7.22.2008

Waiting on Confirmation

This morning, I woke up early and couldn't go back to sleep. Instead, I took another test.

Still positive.

"Paranoid, much?" you may ask. ABSOLUTELY!

I'm still in shock.

I called Nurse Judy as soon as the doctor's office opened. I gave her, oh, maybe 5 minutes to respond before I called her again.

This time she answered. "Congratulations!" she exclaimed.

A big part of me will not acknowledge that I may be pregnant. I certainly will have a hard time if it turns out to be some sort of mistake. Just hearing the congrats of my nurse made my anxiety level triple.

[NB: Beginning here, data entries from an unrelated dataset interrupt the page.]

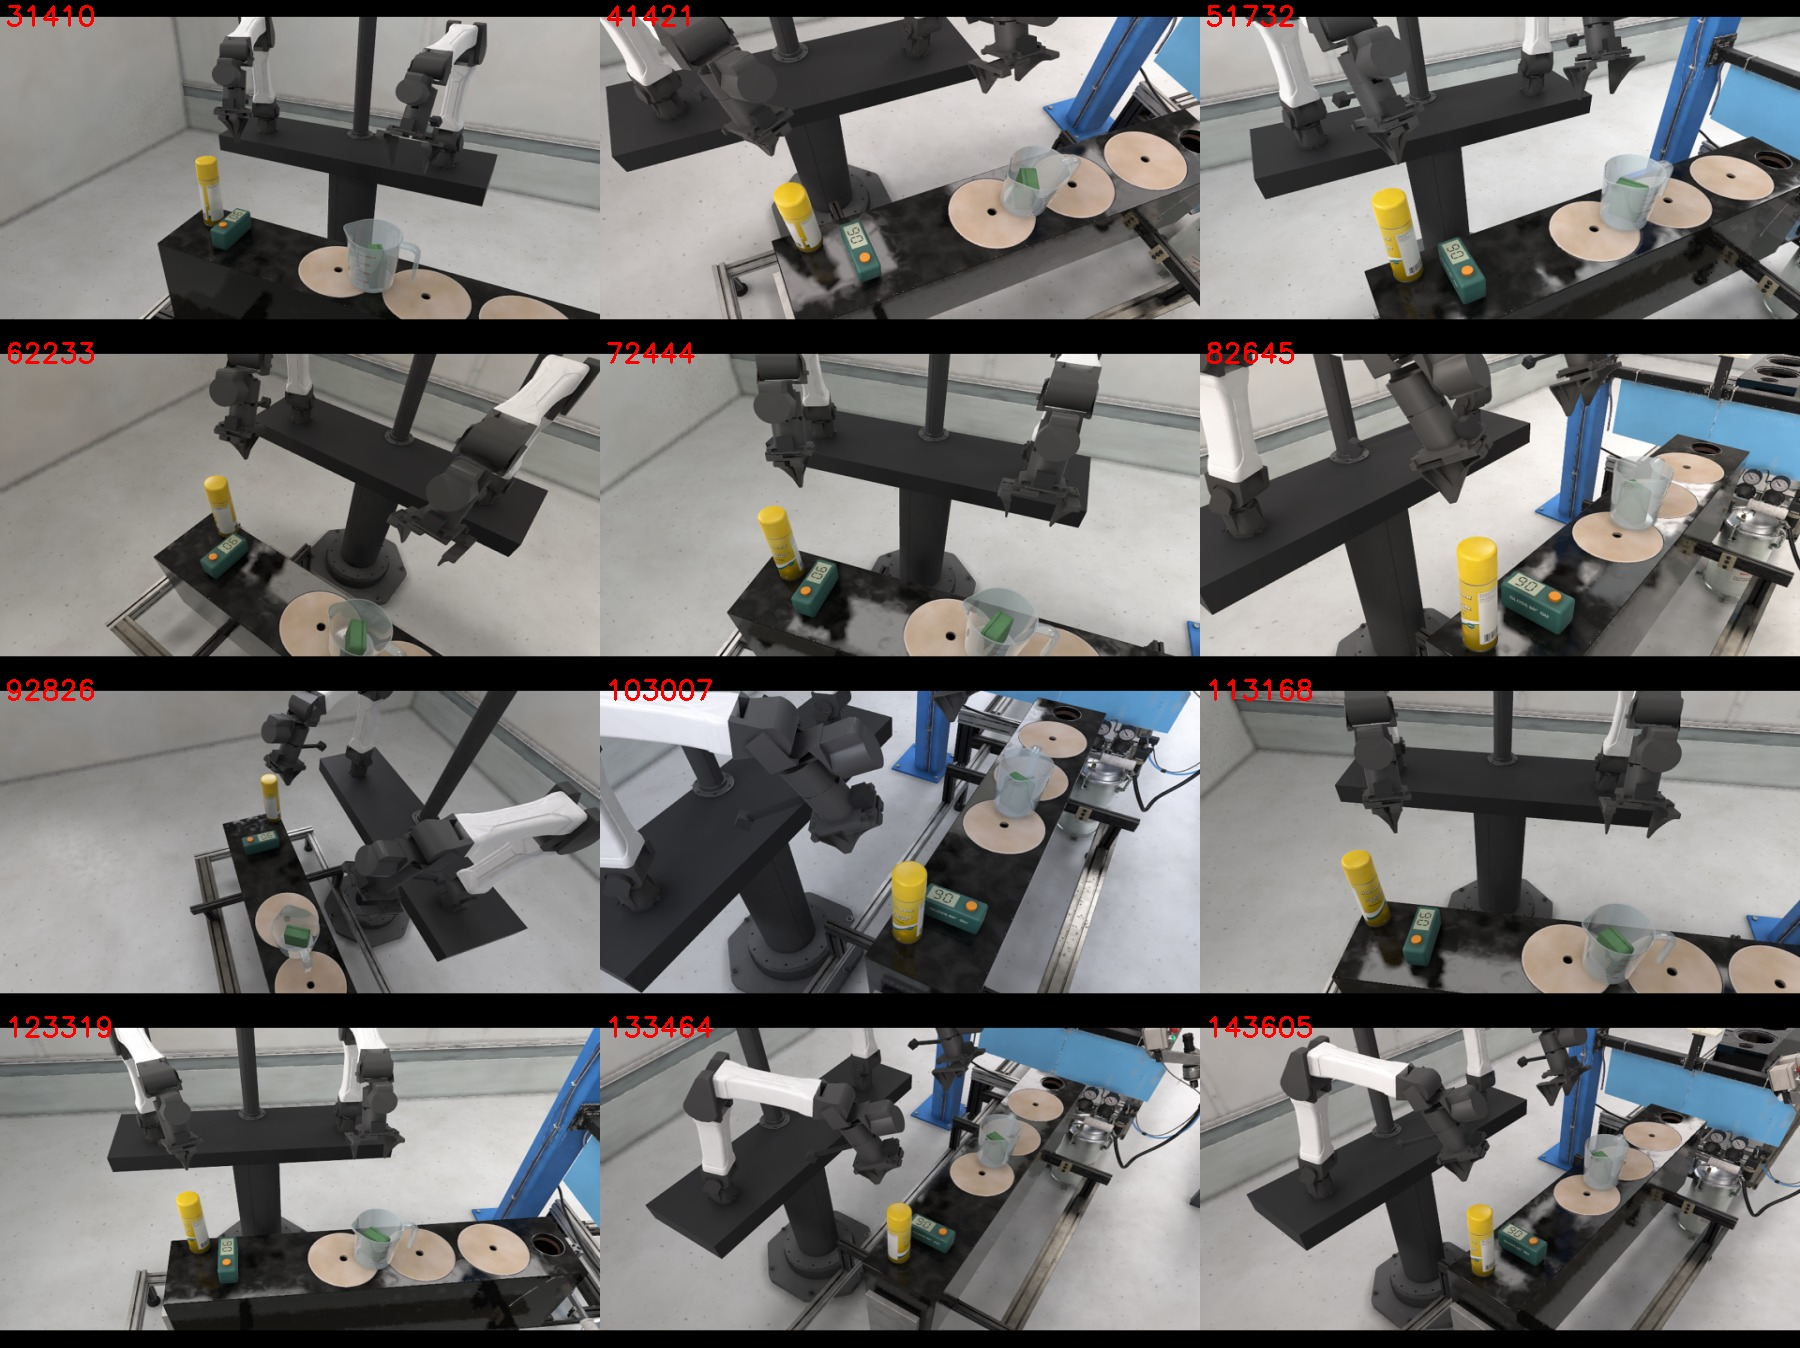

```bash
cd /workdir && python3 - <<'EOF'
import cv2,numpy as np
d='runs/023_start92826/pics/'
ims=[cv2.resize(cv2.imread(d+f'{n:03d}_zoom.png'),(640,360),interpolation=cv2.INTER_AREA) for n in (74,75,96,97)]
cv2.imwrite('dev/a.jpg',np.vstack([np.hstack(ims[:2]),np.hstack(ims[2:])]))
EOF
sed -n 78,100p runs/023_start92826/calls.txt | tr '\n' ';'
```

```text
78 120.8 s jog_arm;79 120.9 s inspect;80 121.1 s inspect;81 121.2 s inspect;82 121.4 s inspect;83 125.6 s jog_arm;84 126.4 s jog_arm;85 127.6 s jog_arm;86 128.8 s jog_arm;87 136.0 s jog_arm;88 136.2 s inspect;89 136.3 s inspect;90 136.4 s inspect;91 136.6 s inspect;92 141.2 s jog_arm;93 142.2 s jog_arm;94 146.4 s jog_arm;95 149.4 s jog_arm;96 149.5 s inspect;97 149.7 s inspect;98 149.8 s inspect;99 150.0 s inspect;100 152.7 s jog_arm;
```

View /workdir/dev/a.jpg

Since my progesterone level was low at my test, there could be complications. They sent me to the hospital for a blood test immediately.

This blood test went much better. The nurse who took my blood this time actually *gasp* seemed to know what she was doing. I felt light-headed, but I'm sure it was just nerves.

Now I'm sitting at my desk waiting for the results to come in. Waiting, waiting, waiting. I don't do waiting so well. I called my doctor at least once already and left a message. You know, just in case they got the results and forgot to call me. I'm trying really hard not to call again.

I am completely distracted and cannot focus on anything else. Oh, by the way, I am at work and probably shouldn't be using time to type this - so ssshhh! My co-workers have come to me to make decisions about various things, and I cannot focus on what they tell me. I feel like I am on another planet - the waiting planet. The planet where people go crazy because of all the WAITING.

1 comment:

Kim Shoaf said...

Permit me to say that I did the SAME thing after all the efforts before having L. I wanted so much to believe the test was right, but didn't dare trust it. B half-laughed at me when I declared I would redo the test in the morning...when I woke up, I snuck in there and took it. I remember staring at it very seriously when it turned out positive the second time. That's when I actually considered the reality of it all.